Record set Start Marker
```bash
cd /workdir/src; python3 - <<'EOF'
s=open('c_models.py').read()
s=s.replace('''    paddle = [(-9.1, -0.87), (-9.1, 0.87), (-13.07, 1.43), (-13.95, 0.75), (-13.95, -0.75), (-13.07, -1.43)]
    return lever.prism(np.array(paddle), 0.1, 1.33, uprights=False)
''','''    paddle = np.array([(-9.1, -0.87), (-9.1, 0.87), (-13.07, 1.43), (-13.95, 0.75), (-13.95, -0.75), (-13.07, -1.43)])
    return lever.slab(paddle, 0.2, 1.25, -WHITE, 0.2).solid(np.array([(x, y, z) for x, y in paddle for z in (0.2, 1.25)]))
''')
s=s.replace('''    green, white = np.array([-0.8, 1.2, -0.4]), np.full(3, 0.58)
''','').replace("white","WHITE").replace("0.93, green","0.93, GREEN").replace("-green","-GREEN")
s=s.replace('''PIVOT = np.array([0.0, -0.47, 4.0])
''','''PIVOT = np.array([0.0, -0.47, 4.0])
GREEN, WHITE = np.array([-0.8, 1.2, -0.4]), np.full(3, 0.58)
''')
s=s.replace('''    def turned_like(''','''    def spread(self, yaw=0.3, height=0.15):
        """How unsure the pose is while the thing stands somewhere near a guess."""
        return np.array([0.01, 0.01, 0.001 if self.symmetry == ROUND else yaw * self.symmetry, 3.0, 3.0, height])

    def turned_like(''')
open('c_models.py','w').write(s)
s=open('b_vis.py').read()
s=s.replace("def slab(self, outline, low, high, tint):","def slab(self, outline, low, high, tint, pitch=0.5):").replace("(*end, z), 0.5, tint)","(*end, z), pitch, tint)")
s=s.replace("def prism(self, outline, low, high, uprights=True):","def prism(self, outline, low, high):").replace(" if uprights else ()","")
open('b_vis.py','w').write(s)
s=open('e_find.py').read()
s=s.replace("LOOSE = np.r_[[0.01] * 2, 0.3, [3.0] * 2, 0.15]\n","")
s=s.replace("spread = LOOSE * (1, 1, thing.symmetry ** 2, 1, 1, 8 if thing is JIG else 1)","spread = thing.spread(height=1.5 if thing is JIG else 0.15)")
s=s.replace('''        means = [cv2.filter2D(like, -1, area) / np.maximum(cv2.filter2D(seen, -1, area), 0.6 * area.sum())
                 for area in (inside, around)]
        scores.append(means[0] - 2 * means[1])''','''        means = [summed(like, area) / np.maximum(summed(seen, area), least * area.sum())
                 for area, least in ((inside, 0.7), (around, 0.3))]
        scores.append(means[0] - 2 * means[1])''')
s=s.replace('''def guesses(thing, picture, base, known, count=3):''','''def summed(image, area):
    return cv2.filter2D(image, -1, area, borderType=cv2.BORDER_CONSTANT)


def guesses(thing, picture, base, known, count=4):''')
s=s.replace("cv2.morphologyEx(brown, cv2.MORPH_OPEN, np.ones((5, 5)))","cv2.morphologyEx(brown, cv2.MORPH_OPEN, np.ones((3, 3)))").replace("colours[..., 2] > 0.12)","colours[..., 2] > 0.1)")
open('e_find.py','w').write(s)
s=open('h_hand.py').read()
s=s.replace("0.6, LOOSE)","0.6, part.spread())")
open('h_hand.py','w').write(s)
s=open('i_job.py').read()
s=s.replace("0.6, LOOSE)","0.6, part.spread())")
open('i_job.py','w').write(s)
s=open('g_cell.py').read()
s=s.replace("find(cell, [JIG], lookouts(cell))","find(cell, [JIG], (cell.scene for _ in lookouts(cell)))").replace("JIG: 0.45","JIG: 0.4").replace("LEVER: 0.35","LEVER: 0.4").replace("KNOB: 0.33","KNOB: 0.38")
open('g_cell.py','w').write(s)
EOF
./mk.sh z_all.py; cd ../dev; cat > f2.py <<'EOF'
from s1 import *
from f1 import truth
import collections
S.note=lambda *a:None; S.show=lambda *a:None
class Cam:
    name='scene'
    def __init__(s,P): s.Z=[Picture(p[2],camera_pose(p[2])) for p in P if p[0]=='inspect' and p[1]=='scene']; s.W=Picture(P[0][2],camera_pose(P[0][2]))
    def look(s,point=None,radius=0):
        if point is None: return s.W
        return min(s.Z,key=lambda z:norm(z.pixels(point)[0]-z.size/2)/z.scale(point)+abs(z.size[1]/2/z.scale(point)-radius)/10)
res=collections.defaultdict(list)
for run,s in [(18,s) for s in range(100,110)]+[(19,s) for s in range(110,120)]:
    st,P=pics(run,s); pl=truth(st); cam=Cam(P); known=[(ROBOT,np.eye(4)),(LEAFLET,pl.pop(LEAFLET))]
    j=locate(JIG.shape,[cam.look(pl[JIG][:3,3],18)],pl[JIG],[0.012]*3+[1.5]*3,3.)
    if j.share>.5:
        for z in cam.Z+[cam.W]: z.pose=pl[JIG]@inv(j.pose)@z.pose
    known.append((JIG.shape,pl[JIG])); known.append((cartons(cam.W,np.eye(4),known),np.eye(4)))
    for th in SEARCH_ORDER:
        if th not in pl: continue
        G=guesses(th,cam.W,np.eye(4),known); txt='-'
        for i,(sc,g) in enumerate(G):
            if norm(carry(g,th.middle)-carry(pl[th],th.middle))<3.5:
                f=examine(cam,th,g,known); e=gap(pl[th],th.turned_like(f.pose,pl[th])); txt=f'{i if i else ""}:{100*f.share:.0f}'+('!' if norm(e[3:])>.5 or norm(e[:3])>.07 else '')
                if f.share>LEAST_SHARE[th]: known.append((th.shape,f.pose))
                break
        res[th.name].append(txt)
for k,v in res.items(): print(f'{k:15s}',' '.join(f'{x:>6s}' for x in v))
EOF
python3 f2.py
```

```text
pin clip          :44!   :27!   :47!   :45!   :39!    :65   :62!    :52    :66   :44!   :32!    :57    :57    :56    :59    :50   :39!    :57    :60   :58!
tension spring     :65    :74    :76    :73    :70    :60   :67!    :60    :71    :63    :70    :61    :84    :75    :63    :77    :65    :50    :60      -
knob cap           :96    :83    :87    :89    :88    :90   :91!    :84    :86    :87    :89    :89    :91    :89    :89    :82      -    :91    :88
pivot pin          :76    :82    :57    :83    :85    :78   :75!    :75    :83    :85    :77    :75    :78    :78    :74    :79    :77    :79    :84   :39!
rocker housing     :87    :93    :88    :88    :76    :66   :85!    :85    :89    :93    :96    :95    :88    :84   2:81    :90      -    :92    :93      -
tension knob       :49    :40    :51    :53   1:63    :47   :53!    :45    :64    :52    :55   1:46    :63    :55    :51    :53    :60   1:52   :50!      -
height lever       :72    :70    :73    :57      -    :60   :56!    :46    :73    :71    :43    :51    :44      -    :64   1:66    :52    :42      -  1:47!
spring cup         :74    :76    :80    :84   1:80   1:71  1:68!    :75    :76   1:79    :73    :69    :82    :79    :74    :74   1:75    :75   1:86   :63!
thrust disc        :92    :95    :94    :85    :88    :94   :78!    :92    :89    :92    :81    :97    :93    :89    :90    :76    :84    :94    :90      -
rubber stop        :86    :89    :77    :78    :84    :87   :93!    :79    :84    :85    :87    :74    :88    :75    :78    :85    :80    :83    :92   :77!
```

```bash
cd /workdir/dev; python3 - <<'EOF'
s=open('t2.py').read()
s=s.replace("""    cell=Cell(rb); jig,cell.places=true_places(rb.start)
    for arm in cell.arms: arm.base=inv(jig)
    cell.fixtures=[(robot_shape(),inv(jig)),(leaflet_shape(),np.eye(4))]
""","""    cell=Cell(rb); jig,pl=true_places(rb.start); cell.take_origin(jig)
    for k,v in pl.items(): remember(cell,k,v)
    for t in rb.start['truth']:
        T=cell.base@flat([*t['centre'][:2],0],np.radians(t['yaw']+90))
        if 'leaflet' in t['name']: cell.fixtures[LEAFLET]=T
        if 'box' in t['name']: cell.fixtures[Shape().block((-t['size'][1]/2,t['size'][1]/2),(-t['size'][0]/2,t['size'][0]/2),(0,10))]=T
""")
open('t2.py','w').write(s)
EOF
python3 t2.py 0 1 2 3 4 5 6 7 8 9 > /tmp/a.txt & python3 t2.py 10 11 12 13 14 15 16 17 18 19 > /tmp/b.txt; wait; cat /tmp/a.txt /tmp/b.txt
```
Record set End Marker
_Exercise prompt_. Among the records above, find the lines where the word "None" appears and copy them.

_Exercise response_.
S.note=lambda *a:None; S.show=lambda *a:None
    def look(s,point=None,radius=0):
        if point is None: return s.W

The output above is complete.